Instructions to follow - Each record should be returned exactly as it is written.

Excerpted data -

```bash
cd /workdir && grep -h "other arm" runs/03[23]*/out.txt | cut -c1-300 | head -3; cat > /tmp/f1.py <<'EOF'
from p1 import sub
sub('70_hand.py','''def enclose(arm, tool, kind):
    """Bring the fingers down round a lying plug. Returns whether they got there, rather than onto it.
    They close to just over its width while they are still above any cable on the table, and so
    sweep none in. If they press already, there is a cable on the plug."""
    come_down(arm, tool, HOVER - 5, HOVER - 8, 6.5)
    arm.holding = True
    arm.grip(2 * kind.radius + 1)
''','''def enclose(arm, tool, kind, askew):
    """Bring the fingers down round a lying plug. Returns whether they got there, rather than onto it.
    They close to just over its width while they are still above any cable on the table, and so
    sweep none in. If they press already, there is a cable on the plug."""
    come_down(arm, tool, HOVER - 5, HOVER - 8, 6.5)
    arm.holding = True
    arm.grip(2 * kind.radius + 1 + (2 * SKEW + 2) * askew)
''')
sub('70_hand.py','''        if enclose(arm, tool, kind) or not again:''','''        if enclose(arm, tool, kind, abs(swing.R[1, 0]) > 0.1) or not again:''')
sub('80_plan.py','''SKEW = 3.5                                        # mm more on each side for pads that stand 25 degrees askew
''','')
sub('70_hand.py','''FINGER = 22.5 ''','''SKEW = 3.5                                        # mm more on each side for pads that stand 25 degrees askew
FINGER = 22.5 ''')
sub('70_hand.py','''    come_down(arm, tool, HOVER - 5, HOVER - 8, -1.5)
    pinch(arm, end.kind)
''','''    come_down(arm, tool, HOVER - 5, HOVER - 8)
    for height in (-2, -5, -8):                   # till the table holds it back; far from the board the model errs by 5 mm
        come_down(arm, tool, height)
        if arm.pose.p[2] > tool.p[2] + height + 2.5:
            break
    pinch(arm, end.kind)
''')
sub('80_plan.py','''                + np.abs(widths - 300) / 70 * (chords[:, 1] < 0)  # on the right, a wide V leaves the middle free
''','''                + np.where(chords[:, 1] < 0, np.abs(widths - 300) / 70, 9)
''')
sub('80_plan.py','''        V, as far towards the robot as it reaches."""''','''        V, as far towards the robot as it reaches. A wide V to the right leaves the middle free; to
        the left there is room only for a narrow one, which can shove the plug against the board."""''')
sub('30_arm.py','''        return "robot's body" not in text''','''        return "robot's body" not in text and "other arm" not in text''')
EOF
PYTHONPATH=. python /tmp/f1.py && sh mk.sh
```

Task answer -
```bash
cd /workdir && grep -h "other arm" runs/03[23]*/out.txt | cut -c1-300 | head -3; cat > /tmp/f1.py <<'EOF'
from p1 import sub
sub('70_hand.py','''def enclose(arm, tool, kind):
    """Bring the fingers down round a lying plug. Returns whether they got there, rather than onto it.
    They close to just over its width while they are still above any cable on the table, and so
    sweep none in. If they press already, there is a cable on the plug."""
    come_down(arm, tool, HOVER - 5, HOVER - 8, 6.5)
    arm.holding = True
    arm.grip(2 * kind.radius + 1)
''','''def enclose(arm, tool, kind, askew):
    """Bring the fingers down round a lying plug. Returns whether they got there, rather than onto it.
    They close to just over its width while they are still above any cable on the table, and so
    sweep none in. If they press already, there is a cable on the plug."""
    come_down(arm, tool, HOVER - 5, HOVER - 8, 6.5)
    arm.holding = True
    arm.grip(2 * kind.radius + 1 + (2 * SKEW + 2) * askew)
''')
sub('70_hand.py','''        if enclose(arm, tool, kind) or not again:''','''        if enclose(arm, tool, kind, abs(swing.R[1, 0]) > 0.1) or not again:''')
sub('80_plan.py','''SKEW = 3.5                                        # mm more on each side for pads that stand 25 degrees askew
''','')
sub('70_hand.py','''FINGER = 22.5 ''','''SKEW = 3.5                                        # mm more on each side for pads that stand 25 degrees askew
FINGER = 22.5 ''')
sub('70_hand.py','''    come_down(arm, tool, HOVER - 5, HOVER - 8, -1.5)
    pinch(arm, end.kind)
''','''    come_down(arm, tool, HOVER - 5, HOVER - 8)
    for height in (-2, -5, -8):                   # till the table holds it back; far from the board the model errs by 5 mm
        come_down(arm, tool, height)
        if arm.pose.p[2] > tool.p[2] + height + 2.5:
            break
    pinch(arm, end.kind)
''')
sub('80_plan.py','''                + np.abs(widths - 300) / 70 * (chords[:, 1] < 0)  # on the right, a wide V leaves the middle free
''','''                + np.where(chords[:, 1] < 0, np.abs(widths - 300) / 70, 9)
''')
sub('80_plan.py','''        V, as far towards the robot as it reaches."""''','''        V, as far towards the robot as it reaches. A wide V to the right leaves the middle free; to
        the left there is room only for a narrow one, which can shove the plug against the board."""''')
sub('30_arm.py','''        return "robot's body" not in text''','''        return "robot's body" not in text and "other arm" not in text''')
EOF
PYTHONPATH=. python /tmp/f1.py && sh mk.sh
```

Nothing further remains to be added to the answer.